L'ANNUNCIO
Di sicuro una scelta ottimale: un regista amato dai cinefili, già

Sabato 16 Gennaio 2021
L'ANNUNCIO
Di sicuro una scelta ottimale: un regista amato dai cinefili, già con una carriera rilevante, con alcuni titoli cult a loro tempo sorprendenti; e una scelta tempestiva, diciamo anche giustamente furba, nella sua evidente attualità, perché fino all'altro ieri il coreano Bong Joon-ho, annunciato presidente di giuria della prossima Mostra di Venezia, restava comunque un autore piuttosto di nicchia e non solo nella nostra distratta Italia, almeno fino al riconoscimento trionfale con il suo ultimo lavoro, Parasite, che in pochi mesi ha vinto un po' tutto quello che c'era da vincere, dalla Palma d'oro a Cannes fino all'Oscar, storico primo miglior film senza essere di lingua inglese.
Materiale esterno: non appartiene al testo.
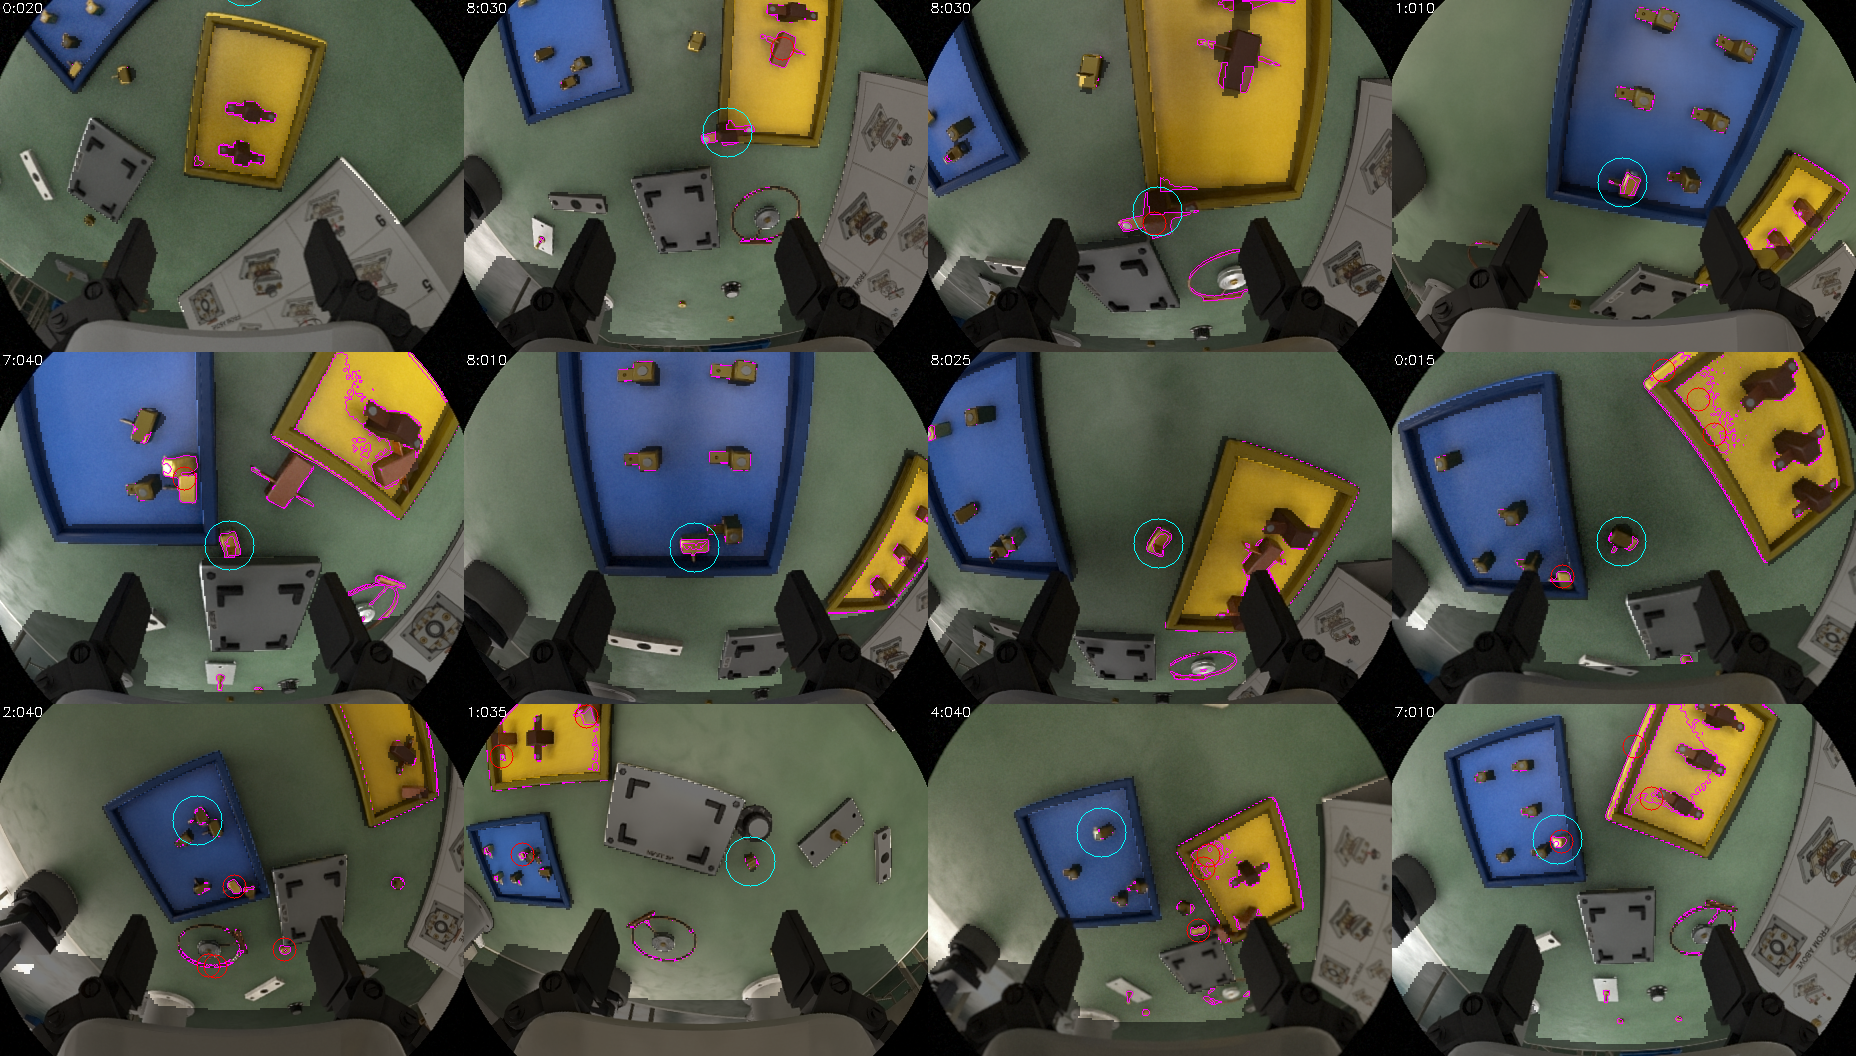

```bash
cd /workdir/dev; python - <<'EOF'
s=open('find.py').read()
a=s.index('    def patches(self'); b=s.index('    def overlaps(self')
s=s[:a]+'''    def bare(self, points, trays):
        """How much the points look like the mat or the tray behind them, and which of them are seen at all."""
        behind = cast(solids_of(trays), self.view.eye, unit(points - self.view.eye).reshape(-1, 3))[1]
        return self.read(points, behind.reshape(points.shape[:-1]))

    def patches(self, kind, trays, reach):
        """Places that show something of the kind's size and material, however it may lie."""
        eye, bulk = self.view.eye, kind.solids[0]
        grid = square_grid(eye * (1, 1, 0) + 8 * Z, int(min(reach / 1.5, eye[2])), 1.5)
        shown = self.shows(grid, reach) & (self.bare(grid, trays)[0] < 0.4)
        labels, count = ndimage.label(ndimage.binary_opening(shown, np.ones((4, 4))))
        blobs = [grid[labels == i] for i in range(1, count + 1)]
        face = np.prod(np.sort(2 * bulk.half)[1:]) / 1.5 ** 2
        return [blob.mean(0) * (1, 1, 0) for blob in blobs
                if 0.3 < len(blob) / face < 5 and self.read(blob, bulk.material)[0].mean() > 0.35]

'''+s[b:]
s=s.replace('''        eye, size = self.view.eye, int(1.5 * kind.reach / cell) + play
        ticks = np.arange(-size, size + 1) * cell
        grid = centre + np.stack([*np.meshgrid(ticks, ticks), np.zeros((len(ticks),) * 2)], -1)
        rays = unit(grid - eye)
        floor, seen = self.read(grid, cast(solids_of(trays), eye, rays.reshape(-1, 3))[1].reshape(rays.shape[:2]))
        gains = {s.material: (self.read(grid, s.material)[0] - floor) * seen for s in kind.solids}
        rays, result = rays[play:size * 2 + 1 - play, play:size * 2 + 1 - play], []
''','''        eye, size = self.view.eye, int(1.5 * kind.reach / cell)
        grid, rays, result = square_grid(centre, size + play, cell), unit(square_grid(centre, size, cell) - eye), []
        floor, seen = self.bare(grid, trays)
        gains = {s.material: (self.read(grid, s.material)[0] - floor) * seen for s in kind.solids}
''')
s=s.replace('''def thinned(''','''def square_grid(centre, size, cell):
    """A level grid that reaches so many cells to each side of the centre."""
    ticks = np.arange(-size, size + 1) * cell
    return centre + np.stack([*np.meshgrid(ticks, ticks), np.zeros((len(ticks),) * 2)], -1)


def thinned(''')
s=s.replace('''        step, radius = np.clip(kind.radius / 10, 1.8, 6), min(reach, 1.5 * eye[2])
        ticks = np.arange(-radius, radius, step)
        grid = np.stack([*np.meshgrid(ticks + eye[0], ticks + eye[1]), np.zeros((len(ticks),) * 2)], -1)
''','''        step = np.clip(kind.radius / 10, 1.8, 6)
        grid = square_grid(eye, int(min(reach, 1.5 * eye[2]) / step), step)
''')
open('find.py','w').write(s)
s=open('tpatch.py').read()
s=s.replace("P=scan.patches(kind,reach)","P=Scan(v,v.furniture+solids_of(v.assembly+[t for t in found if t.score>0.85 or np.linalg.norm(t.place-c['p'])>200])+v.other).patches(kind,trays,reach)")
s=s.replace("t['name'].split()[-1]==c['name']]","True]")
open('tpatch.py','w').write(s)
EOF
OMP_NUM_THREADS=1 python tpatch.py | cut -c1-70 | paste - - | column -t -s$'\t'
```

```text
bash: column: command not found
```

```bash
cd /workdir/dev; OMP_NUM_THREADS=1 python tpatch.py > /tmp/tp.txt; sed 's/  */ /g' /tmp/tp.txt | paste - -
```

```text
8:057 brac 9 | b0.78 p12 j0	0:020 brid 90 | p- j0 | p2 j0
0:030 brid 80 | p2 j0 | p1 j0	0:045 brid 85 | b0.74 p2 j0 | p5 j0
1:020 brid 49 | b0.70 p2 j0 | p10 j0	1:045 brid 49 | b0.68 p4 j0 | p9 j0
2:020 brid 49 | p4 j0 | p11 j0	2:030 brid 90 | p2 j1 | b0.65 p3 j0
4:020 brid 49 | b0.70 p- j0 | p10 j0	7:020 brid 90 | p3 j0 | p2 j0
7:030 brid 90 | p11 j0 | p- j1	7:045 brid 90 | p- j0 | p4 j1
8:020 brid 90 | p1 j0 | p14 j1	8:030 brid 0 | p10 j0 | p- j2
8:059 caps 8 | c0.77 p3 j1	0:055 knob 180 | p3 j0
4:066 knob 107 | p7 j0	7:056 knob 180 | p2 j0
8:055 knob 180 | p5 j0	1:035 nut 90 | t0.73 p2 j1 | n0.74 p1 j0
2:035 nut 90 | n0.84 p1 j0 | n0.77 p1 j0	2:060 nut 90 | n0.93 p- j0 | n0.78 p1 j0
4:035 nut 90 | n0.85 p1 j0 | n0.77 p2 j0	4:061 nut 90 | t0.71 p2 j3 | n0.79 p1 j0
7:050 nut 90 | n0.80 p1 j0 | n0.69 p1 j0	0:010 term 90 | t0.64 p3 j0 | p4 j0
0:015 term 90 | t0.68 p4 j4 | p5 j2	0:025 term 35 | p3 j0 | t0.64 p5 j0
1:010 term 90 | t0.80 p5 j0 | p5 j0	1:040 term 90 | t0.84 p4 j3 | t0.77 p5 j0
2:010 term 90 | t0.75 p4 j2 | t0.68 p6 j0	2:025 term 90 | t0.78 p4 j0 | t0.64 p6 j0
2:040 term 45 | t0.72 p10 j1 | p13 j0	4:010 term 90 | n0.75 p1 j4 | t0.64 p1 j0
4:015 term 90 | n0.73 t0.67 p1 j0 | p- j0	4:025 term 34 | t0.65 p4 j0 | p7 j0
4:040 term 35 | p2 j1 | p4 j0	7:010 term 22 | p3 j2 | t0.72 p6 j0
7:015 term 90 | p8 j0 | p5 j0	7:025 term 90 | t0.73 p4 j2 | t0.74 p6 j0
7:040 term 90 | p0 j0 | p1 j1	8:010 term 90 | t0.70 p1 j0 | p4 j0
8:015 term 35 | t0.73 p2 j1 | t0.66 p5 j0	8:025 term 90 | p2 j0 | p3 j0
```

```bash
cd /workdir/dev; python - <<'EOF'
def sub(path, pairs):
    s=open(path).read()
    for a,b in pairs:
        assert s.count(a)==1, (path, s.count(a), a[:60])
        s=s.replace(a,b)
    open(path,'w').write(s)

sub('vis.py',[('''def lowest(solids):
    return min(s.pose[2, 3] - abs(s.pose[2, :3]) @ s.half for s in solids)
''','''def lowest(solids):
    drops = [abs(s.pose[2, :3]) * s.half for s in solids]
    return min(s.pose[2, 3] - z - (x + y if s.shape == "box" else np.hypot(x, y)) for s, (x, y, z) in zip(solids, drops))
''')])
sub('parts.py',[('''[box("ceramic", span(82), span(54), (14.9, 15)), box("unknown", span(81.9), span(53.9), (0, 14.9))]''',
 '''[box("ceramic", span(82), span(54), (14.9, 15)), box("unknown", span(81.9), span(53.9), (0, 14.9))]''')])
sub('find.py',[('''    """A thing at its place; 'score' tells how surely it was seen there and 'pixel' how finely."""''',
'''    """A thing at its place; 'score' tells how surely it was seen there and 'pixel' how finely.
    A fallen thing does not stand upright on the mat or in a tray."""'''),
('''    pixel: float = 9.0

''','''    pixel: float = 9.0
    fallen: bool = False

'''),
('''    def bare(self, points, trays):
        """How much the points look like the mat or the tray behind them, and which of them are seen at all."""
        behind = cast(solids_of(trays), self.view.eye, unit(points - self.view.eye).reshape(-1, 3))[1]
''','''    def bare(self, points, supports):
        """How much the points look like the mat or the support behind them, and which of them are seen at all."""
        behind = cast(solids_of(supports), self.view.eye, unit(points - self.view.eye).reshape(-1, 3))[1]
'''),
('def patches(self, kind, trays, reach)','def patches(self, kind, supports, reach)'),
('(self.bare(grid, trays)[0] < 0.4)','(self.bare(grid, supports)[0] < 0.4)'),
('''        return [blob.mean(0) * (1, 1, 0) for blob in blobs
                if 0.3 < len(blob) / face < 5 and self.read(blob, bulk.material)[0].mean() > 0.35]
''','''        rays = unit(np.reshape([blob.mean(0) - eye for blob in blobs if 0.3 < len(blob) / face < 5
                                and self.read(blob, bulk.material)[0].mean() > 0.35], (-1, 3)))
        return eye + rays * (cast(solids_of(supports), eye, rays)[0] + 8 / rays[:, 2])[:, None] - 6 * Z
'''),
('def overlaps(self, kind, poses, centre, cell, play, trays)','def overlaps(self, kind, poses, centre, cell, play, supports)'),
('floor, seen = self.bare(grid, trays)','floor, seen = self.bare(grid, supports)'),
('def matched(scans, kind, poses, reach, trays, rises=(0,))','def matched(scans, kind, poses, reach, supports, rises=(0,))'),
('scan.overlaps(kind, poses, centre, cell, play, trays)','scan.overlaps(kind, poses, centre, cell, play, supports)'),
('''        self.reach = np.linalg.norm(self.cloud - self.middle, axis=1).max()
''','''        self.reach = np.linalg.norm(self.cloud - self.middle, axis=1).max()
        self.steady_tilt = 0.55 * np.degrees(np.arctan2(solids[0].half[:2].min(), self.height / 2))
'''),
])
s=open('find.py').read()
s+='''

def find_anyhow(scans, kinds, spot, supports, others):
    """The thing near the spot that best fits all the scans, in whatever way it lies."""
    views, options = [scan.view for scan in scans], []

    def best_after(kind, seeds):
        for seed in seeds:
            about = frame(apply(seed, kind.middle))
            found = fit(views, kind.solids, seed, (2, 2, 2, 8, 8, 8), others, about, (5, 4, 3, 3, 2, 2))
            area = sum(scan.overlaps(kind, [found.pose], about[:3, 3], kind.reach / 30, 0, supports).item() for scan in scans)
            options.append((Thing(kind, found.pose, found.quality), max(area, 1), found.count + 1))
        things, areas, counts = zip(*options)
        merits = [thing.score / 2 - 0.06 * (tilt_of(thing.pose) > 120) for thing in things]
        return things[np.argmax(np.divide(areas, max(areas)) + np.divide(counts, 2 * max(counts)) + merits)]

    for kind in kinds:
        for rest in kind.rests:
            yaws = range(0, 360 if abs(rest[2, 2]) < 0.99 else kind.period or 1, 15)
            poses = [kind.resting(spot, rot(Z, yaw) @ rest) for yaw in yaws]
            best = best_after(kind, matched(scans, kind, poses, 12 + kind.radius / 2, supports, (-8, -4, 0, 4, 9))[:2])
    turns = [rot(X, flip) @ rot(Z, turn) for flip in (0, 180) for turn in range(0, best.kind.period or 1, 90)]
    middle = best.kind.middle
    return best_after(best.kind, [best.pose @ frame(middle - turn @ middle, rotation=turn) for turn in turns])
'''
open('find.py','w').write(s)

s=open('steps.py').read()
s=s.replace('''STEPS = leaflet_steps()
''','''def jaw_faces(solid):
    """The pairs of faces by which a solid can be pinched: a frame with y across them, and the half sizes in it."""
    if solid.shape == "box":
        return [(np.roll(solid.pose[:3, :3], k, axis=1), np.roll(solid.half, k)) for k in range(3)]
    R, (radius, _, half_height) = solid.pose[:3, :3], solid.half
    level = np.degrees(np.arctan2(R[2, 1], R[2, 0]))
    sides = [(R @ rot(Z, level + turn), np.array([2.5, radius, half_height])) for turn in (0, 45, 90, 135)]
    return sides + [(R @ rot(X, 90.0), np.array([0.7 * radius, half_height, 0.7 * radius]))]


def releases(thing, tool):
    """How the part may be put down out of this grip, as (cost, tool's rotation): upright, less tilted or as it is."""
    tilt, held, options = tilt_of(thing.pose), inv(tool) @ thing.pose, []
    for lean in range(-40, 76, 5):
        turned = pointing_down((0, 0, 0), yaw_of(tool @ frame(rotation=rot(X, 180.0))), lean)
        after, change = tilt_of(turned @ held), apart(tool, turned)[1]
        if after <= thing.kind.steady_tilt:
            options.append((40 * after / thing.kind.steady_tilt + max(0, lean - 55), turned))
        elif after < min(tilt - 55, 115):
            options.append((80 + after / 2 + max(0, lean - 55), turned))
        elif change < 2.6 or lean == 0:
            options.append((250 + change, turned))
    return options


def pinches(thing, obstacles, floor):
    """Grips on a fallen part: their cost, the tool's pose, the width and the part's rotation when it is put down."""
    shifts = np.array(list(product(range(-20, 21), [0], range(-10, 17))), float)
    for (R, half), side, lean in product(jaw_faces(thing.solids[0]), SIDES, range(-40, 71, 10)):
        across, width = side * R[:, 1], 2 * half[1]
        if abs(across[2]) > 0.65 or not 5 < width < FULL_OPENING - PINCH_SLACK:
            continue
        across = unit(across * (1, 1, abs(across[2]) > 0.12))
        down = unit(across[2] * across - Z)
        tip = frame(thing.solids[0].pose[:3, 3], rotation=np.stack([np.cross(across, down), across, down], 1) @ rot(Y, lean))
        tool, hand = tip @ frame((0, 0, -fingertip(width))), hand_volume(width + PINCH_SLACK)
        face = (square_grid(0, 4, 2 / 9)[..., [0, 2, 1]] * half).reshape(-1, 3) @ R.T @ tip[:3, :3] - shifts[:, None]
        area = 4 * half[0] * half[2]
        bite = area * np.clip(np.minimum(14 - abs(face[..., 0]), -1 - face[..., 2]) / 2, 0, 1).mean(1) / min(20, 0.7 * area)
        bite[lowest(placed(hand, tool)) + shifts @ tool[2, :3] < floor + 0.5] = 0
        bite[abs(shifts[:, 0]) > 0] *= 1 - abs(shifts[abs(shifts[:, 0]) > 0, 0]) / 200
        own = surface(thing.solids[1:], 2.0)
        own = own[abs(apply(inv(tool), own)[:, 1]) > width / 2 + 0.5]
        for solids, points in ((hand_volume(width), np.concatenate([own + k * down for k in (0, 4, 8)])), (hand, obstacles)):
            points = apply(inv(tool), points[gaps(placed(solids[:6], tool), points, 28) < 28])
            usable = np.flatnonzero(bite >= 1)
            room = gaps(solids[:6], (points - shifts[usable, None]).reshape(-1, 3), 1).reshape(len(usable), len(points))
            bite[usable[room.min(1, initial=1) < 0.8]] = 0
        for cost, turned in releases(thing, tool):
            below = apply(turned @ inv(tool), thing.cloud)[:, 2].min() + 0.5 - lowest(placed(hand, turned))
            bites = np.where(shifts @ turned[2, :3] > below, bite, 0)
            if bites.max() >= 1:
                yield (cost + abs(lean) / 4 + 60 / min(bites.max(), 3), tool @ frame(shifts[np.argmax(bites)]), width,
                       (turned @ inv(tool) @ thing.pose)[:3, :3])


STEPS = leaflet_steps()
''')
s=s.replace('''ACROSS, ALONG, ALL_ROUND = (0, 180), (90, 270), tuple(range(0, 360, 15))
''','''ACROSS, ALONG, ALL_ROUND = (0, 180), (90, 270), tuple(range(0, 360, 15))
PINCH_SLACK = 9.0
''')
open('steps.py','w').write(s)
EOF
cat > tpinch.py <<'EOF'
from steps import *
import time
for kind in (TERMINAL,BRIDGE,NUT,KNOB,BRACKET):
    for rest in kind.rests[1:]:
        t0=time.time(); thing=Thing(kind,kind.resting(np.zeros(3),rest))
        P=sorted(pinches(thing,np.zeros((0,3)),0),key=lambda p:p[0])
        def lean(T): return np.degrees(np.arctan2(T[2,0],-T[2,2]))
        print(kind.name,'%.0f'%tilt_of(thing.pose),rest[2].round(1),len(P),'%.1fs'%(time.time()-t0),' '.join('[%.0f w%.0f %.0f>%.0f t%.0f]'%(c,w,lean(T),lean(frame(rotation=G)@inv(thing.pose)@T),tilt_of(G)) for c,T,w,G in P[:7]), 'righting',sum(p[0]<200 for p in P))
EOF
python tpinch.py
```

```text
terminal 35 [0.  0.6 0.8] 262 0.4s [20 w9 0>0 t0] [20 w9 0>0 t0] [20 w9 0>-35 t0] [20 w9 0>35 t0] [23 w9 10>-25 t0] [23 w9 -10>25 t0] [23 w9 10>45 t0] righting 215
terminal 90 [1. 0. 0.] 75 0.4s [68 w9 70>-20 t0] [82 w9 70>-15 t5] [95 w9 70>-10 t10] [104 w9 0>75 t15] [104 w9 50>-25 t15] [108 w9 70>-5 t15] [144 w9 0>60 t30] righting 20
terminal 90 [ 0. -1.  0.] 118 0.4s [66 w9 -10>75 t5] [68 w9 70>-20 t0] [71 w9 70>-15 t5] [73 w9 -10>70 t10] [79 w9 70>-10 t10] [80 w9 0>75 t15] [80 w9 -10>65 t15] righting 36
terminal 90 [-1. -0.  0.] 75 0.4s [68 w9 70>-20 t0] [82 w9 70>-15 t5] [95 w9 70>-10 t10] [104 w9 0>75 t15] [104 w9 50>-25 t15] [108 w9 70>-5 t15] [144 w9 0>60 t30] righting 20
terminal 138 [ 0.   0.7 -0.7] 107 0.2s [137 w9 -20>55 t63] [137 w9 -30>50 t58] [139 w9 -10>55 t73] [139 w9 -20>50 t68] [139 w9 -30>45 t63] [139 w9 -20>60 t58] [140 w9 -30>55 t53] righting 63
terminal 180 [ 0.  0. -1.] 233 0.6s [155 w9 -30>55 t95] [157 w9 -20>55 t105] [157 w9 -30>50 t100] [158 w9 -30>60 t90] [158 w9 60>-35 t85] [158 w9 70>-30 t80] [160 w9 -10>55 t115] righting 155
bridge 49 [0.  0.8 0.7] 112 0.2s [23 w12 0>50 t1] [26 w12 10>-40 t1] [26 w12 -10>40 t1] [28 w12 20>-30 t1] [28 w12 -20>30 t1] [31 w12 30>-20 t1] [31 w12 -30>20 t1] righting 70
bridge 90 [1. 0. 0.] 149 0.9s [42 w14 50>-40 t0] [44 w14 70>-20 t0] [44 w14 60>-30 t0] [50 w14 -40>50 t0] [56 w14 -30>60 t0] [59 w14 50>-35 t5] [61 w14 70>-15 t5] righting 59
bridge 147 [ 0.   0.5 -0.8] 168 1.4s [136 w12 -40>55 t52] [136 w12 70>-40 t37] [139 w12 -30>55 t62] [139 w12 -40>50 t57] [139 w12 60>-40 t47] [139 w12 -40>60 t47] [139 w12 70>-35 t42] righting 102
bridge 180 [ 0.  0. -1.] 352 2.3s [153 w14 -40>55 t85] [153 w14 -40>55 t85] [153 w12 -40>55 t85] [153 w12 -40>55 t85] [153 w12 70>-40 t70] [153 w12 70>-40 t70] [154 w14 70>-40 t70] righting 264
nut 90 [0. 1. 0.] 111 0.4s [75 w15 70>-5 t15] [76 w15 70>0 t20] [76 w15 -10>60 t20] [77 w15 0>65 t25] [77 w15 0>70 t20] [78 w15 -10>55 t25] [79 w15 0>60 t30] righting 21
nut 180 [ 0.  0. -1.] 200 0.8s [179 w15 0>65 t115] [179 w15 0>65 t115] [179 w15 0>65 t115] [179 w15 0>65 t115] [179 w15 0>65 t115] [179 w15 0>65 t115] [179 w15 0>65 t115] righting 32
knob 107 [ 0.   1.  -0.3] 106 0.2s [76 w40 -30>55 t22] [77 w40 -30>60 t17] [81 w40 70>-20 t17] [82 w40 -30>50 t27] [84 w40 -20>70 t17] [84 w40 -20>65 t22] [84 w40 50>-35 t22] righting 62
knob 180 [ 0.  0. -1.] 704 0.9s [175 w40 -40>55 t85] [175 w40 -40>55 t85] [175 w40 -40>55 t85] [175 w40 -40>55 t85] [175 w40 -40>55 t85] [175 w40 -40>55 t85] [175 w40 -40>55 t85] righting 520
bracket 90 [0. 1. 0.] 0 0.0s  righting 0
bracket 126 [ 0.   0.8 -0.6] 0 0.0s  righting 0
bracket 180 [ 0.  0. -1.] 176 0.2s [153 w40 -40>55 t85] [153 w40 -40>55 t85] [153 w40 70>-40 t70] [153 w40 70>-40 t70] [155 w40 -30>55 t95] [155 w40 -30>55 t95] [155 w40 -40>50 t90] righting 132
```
Di fatto Parasite ha fatto diventare un po' popolare un regista asiatico perfino da noi, dove non si era mai visto un film coreano incassare quasi 6 milioni. Detto questo va anche detto appunto che Bong Joon-ho non è solo il regista dell'ottimo Parasite, per altro nemmeno il suo miglior film, ma è ovviamente il primo coreano a presiedere la giuria che, dall'1 all'11 settembre, assegnerà il Leone d'oro. Dunque Venezia anticipa tutti, a distanza di ben 8 mesi dall'avvio del suo prossimo festival, mentre la prossima Berlinale è già posticipata e fortemente ridimensionata e Cannes fortemente preoccupata di dover saltare per la seconda volta il suo appuntamento live sulla Croisette.
PRIMA DEL TRIONFO
Regista eccessivo, come si conviene all'area coreana, di talento versatile, certamente non raffinato, il suo cinema evidenzia una forte attrazione per gli aspetti sociali, dove la crudeltà sa sposarsi con l'umorismo e il genere si fonde con la questione politica: Bong, nato in Sud Corea nel settembre 1969, esordisce con il frastornante Barking dogs never bite, nel quale un disoccupato ossessionato dal latrare dei cani, inizia a prendere decisioni incontrollate, ma è già con Memorie di un assassino (2003), a tutt'oggi il suo miglior film, che arriva la consacrazione cinefila: il film, colpevolmente uscito in sala in Italia solo pochi mesi fa, dopo il trionfo di Parasite, è un poliziesco, dove si tenta inutilmente di venire a capo di una serie di omicidi compiuti da un serial-killer, che nel suo pessimismo investigativo legge anche in modo spiazzante le contraddizioni di un Paese proiettato in modo incontrollato verso la modernità e la libertà. Tre anni dopo con The host, Bong affronta, attraverso l'horror, una mutazione genetica uscita da un laboratorio, portando una specie di lucertola gigantesca a seminare il panico tra la gente, compiendo un'autentica strage, prima di essere debellata. Se con Madre (2009) sviluppa il rapporto indissolubile tra un figlio psicolabile e la sua genitrice, in un panorama costipato di società alla deriva, tra omicidi e pregiudizi, Snowpiercer (2013), diventato poi anche una serie-tv, è il suo film più politico, dove nella lettura orizzontale di lotta di classe in un treno (ricchi in testa, poveri in coda), in uno scenario post-apocalittico sottozero, Bong si misura con un budget industriale elevato (americano) e la spettacolarità di un blockbuster, non perdendo di vista i suoi temi più cari. Infine prima del trionfo di Parasite, ecco la parentesi ecologica di Okja (2017), invero il suo unico piccolo inciampo.